6.    Indien aan de in het vierde lid bedoelde voorwaarden is voldaan kunnen gedeputeerde staten onderscheidenlijk Onze Minister, onverminderd andere aan hen toekomende bevoegdheden, binnen de in dat lid genoemde termijn met betrekking tot het desbetreffende onderdeel van het vastgestelde bestemmingsplan aan de gemeenteraad een aanwijzing als bedoeld in artikel 4.2, eerste lid, onderscheidenlijk artikel 4.4, eerste lid, onder a, geven, ertoe strekkende dat dat onderdeel geen deel blijft uitmaken van het bestemmingsplan zoals het is vastgesteld.
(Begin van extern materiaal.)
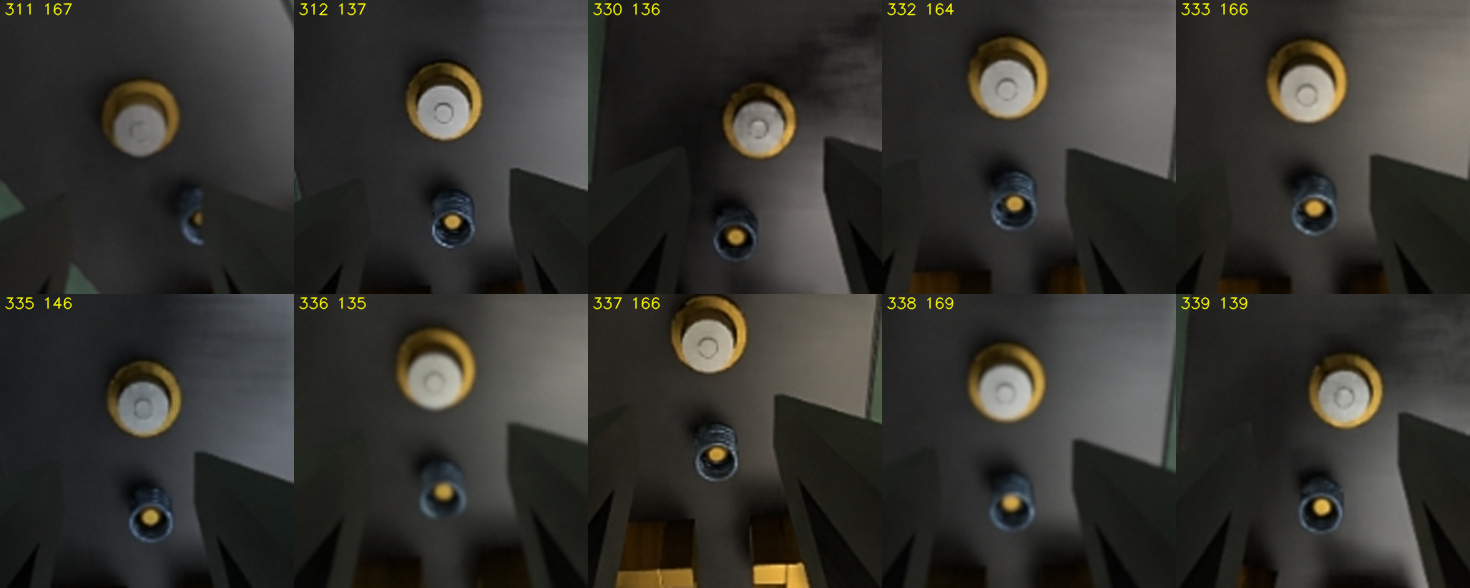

Artikel 4.2, tweede tot en met vierde lid, onderscheidenlijk artikel 4.4, tweede tot en met vierde lid, zijn op deze aanwijzing niet van toepassing. De kennisgeving van het besluit tot aanwijzing geschiedt tevens langs elektronische weg. Gedeputeerde staten onderscheidenlijk Onze Minister vermelden in de redengeving de aan het besluit ten grondslag liggende feiten, omstandigheden en overwegingen die de provincie onderscheidenlijk het Rijk beletten het betrokken provinciaal onderscheidenlijk nationaal belang met inzet van andere aan hen toekomende bevoegdheden te beschermen. Het besluit tot vaststelling van het bestemmingsplan wordt alsdan met uitsluiting van dat onderdeel, samen met het aanwijzingsbesluit en op gelijke wijze door burgemeester en wethouders bekendgemaakt. De in het vierde lid genoemde termijn wordt hiertoe met een week verlengd. De termijn voor indiening van een beroepschrift tegen het aanwijzingsbesluit vangt aan met ingang van de dag na die waarop dit besluit ter inzage is gelegd. Zodra het aanwijzingsbesluit onherroepelijk is geworden vervalt het vaststellingsbesluit voor dat onderdeel.